Nikotin: Zurzeit rauchen in Österreich rund 24,3 Prozent der Bevölkerung täglich, das bedeutet einen Raucher:innenanteil von 1,76 Millionen Menschen. In Österreich sterben jährlich 14.000 Menschen an tabakbedingten Krankheiten. Rauchen ist der größte vermeidbare Risikofaktor für unzählige Krankheiten.
Alkohol: 71 Prozent der Österreicher:innen trinken Alkohol in geringen Mengen. 15 Prozent pflegen einen „mittleren Alkoholkonsum“ und zehn Prozent haben einen „problematischen Alkoholkonsum“. Etwa fünf Prozent der Bevölkerung sind alkoholabhängig, das bedeutet rund 378.000 Menschen sind süchtig. Die Dunkelziffer dürfte dabei jedoch deutlich höher liegen.
Umweltgifte: Fast ein Viertel aller Todesfälle weltweit wird mit gesundheitsschädlichen Umwelteinflüssen in Zusammenhang gebracht – und zwar solchen, die der Mensch selbst beeinflussen kann. Dazu gehören: Folgen des Klimawandels, Luftverschmutzung, unzureichende Qualität der Wasserversorgung und Abwasserentsorgung, Belastung durch Chemikalien, Strahlung, Lärm, ungesunde Rückstände in der Nahrung aufgrund gesundheitsschädlicher Anbaumethoden sowie Gesundheitsund Sicherheitsrisiken am Arbeitsplatz und im Wohnumfeld.
Eine der häufigsten Folgen dieser Faktoren ist Krebs. Bezogen auf die österreichische Gesamtbevölkerung machten an Krebs erkrankte Personen vier Prozent aus. Diese Personen hatten insgesamt rund 404.933 Tumore. In den vergangenen zehn Jahren nahm die Zahl der jährlichen Neuerkrankungen von rund 39.000 auf etwa 42.000 zu. Dementsprechend steigt die Anzahl der mit Krebs lebenden Personen seit Jahren kontinuierlich an. Bei etwa der Hälfte aller 2019 diagnostizierten Fälle waren Brust, Prostata, Darm oder Lunge betroffen.
Gesunde Eigenverantwortung
Die Bereitschaft der Bevölkerung, selbst Verantwortung für ihre Gesundheit und ihr persönliches Wohlbefinden zu übernehmen, steht im Zentrum der kommenden Jahrzehnte.
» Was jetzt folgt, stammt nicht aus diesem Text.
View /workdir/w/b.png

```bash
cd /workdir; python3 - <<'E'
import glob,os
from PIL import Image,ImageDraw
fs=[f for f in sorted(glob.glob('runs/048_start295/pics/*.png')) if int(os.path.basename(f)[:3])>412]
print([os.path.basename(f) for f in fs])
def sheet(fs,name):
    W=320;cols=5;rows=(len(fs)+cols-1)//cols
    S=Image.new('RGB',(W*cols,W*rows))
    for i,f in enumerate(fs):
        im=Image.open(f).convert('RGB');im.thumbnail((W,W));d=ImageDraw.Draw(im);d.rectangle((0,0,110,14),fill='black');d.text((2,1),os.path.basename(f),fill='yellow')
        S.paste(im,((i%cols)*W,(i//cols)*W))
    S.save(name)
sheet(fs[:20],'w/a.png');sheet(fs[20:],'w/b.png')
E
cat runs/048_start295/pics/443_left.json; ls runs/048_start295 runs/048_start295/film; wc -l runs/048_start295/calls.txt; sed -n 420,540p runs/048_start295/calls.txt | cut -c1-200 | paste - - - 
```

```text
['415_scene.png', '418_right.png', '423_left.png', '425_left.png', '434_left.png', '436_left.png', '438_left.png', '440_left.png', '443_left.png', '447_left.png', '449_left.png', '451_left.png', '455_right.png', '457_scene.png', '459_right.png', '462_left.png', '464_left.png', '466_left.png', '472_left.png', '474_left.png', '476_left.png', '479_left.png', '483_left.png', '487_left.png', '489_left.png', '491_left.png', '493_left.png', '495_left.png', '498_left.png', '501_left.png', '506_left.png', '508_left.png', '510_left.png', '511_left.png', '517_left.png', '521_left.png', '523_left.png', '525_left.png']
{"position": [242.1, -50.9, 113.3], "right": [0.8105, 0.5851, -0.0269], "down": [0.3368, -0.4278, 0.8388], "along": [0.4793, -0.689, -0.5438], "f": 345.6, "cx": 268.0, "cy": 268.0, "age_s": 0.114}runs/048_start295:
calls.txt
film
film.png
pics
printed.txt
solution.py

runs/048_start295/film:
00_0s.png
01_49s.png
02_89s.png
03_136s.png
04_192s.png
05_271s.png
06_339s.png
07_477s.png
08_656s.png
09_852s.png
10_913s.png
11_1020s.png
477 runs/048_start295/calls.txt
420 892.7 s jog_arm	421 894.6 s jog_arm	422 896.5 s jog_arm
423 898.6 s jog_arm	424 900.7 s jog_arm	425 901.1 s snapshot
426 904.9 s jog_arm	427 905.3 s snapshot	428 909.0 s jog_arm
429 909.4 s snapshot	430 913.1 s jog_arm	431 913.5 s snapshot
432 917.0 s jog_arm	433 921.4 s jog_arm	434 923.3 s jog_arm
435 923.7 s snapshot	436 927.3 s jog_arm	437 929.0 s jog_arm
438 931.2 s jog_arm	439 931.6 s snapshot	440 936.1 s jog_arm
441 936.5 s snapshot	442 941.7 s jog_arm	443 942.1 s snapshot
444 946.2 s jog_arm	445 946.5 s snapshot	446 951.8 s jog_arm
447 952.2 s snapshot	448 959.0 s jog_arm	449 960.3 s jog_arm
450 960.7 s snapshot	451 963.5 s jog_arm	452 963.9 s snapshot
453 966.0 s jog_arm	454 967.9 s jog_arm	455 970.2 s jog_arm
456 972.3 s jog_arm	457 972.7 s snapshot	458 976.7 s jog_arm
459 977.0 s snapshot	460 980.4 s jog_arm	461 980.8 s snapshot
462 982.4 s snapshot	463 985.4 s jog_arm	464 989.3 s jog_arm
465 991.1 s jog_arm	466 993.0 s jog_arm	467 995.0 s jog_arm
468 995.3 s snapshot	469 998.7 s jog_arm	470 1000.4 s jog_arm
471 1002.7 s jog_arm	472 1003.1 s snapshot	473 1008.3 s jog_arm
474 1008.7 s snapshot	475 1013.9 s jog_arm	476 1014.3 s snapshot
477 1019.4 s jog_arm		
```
Nur wer sich für seinen Körper verantwortlich fühlt, nutzt Vorsorgeuntersuchungen, medizinische Überwachungstechnik, achtet auf einen gesunden Lebensstil und interessiert sich für Neuigkeiten aus der Gesundheitswelt.
Den Österreicher:innen muss klar gemacht werden, welche medizinischen Leistungen mit welchem Aufwand und welchen Kosten verbunden sind, damit unverantwortliches Verhalten tatsächlich gesundheitliche Konsequenzen hat. In Zukunft wäre es denkbar, dass es zu Zuzahlungen für Medikamente und medizinische Leistungen kommt, wenn man beispielsweise die Vorsorgeuntersuchungen nicht absolviert. Denkbar wäre auch, dass die Behandlungskosten für leichte Erkrankungen wie Schnupfen oder Husten selbst zu tragen sind. Nur so kann das Defizit der Kranken-kassen langfristig ausgeglichen werden. Nur wenn wir es in Österreich schaffen, dass sich die Menschen für ihre eigene Gesundheit zuständig fühlen, ist eine nachhaltige Reform des Gesundheitswesens möglich.